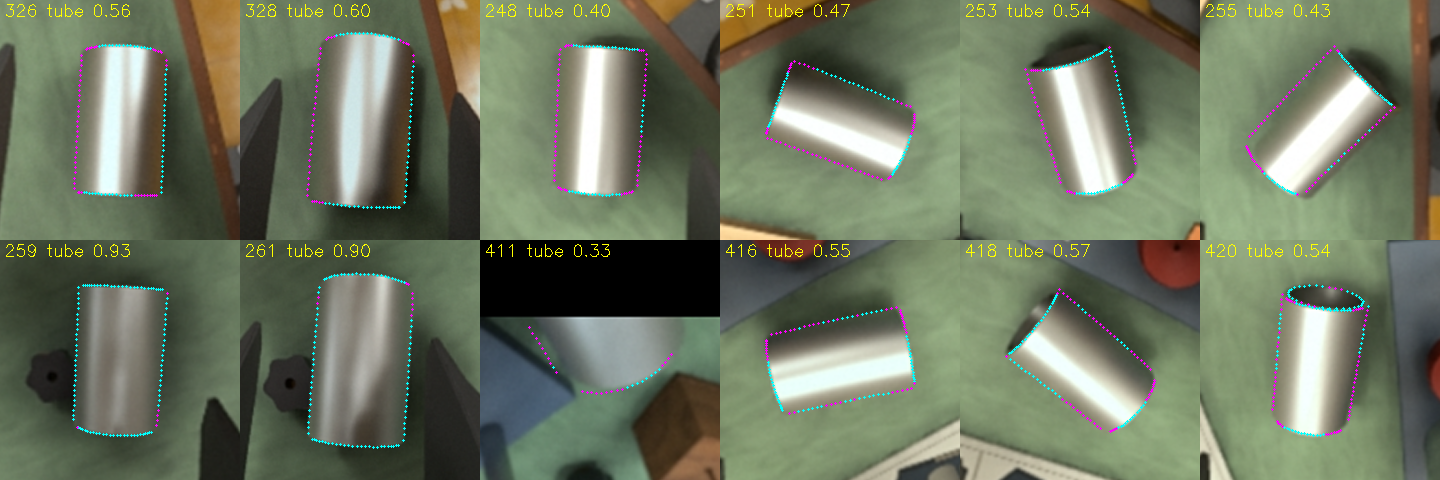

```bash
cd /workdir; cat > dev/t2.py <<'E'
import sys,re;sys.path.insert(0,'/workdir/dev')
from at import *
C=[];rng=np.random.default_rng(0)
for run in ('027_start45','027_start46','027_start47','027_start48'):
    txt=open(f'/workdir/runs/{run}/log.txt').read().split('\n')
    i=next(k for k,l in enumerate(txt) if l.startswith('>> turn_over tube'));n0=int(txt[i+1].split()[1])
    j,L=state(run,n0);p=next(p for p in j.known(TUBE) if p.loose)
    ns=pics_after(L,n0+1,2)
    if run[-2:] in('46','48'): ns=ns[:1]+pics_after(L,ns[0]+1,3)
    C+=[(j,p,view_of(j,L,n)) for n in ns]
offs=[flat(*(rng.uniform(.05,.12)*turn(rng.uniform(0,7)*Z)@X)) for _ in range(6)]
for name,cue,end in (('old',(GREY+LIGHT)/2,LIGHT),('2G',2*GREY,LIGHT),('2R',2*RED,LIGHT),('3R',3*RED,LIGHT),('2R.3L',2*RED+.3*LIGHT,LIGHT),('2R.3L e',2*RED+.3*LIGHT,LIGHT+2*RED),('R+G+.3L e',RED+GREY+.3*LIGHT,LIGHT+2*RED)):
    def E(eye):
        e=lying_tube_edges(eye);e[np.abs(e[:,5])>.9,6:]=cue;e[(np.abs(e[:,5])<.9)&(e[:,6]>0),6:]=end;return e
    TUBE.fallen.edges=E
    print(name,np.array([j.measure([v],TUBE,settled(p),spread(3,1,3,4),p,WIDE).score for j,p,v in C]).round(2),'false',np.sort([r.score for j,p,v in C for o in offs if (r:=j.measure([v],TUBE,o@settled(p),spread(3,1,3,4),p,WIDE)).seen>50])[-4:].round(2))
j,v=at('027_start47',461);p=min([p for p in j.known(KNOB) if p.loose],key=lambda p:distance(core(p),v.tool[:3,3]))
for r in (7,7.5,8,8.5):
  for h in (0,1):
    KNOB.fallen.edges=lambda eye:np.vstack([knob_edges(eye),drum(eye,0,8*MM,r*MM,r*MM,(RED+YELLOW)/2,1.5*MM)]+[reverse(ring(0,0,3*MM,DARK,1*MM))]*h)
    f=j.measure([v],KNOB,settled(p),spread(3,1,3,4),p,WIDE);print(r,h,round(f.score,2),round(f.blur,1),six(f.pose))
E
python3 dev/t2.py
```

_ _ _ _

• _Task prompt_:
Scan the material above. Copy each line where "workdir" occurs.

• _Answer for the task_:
cd /workdir; cat > dev/t2.py <<'E'
import sys,re;sys.path.insert(0,'/workdir/dev')
    txt=open(f'/workdir/runs/{run}/log.txt').read().split('\n')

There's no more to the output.